Error Propagation - Reconciling Two Approaches

[cjc0117]

Hi,
I am trying to find the error propagated by calculating the sum of a set of mass flow rates collected over the same length of time. The sum of mass flow rates can be calculated with two approaches, since the collection time is the same for all of them. Approach (1) is adding up all of the individual mass flow rates, and Approach (2) is adding up all of the masses and then dividing by the collection time. However, when I use standard error propagation formulas (http://lectureonline.cl.msu.edu/~mmp/labs/error/e2.htm) to derive an expression for the error in the sum of mass flow rates, I get two different answers depending on which of the two above approaches I use. I have attached my work. Can someone please help me figure out where math has gone wrong, or my conceptualization?
Thank you

 

[BvU]

Hi,

Can you make clear what you have measured ?
It is not clear at all if you have taken one measurement of t or many
The respective roles of $m$, $\dot m$ and $M$ is not clear either

 

[cjc0117]

Hi,

Can you make clear what you have measured ?
It is not clear at all if you have taken one measurement of t or many
The respective roles of $m$, $\dot m$ and $M$ is not clear either

I have calculated the mass, $m_{i}$, of liquid exiting the outlet of stream $i$ for $n$ number of streams over a measured time period of $t$, by measuring the mass of liquid + container, $M_{1,i}$, and subtracting from that the measurement for the mass of the container, $M_{2,i}$. $M_{1,i}$ and $M_{2,i}$ both have the same measurement error (the error of the scale), which is the same for all $n$ streams. Thus, the error in $m_{i}$ is the same for all streams. The liquid from each stream was collected simultaneously in separate containers, therefore, there is only one $t$ measurement for all of them. The mass flow rate, $\dot{m}_{i}$, is calculated for each stream $i$ by dividing the mass of stream $i$, $m_{i}$, by the collection time, $t$.

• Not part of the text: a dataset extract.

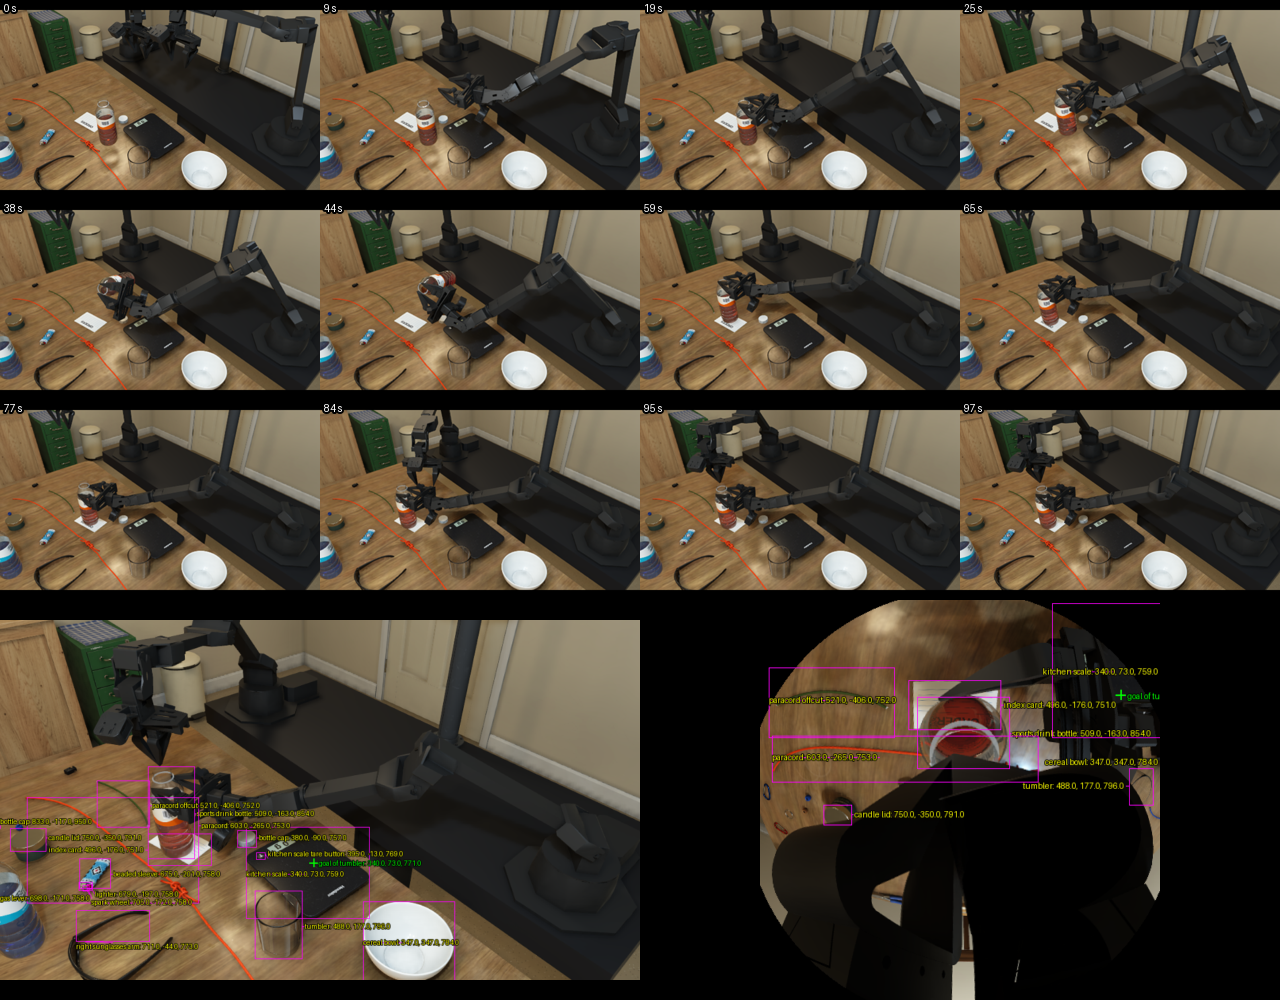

So do you think that may be why the results are different? Is it because one approach assumes that there is a different $t$ measurement for each stream (several $t_{i}$'s), and one doesn't? So I should use the approach where you sum all of the masses, and then divide by $t$?

 

[cjc0117]

Just want to rewrite all my work using LaTeX and clarify a few things...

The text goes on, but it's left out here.